"It's all as strange as it can be," said the Gry-phon.
"It all came wrong!" the Mock Tur-tle said, while he seemed to be in deep thought. "I should like to hear her try to say some-thing now. Tell her to be-gin." He looked at the Gry-phon as if he thought it had the right to make Al-ice do as it pleased.
"Stand up and say, 'Tis the voice of the Slug-gard,'" said the Gry-phon.
"How they do try to make one do things!" thought Al-ice. "I might just as well be at school at once." She stood up and tried to re-peat it, but her head was so full of the Lob-ster Dance, that she didn't know what she was say-ing, and the words all came ver-y queer, in-deed:
"'Tis the voice of the lob-ster; I heard him de-clare,
'You have baked me too brown, I must su-gar my hair.'
As a duck with its eye-lids, so he with his nose
Trims his belt and his but-tons, and turns out his toes."
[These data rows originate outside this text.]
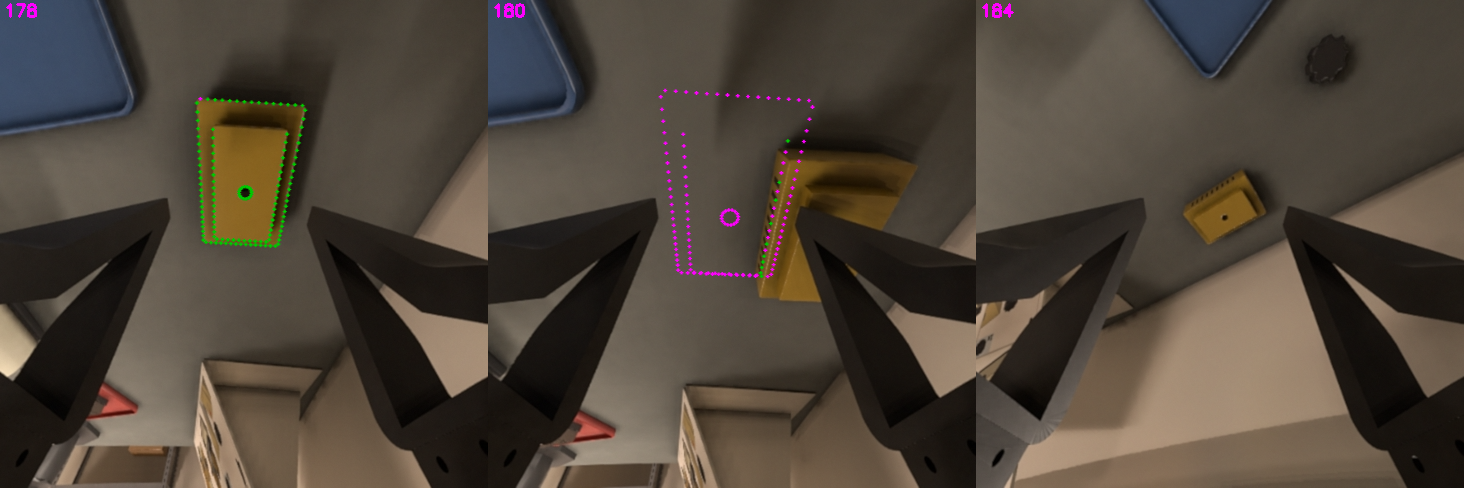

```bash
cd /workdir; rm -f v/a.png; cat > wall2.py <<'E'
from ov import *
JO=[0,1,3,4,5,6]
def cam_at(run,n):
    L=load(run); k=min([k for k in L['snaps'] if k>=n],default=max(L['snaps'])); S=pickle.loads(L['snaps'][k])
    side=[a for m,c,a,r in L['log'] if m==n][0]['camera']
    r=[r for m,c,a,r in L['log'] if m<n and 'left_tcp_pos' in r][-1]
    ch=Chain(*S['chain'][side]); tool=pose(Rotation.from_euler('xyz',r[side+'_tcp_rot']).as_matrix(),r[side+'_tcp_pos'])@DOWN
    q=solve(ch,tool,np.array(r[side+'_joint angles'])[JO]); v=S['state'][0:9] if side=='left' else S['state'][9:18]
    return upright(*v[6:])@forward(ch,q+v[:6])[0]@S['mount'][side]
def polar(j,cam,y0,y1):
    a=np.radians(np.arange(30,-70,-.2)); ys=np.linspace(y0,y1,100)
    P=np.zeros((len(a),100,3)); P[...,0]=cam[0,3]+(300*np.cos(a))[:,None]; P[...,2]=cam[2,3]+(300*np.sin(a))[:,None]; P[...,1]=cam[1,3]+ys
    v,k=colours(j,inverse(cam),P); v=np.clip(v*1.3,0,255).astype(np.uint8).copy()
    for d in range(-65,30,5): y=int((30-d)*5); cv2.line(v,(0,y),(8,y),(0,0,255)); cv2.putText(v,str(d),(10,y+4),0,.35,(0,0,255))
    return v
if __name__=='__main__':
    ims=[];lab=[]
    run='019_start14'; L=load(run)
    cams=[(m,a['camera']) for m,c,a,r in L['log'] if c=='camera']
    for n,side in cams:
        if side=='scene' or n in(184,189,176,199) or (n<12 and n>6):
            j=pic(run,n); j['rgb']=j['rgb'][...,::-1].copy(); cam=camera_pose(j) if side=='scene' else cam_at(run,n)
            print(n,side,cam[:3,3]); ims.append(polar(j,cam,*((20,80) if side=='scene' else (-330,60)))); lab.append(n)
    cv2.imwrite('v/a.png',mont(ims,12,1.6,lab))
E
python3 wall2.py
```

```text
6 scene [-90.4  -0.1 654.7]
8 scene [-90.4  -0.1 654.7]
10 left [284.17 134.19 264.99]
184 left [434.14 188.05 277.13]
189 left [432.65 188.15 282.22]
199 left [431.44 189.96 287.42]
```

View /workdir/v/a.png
"That's not the way I used to say it when I was a child," said the Gry-phon.
"Well, I never heard it before," said the Mock Tur-tle, "but there's no sense in it at all."
Al-ice did not speak; she sat down with her face in her hands, and thought, "Will things nev-er be as they used to an-y more?"
"I should like you to tell what it means," said the Mock Tur-tle.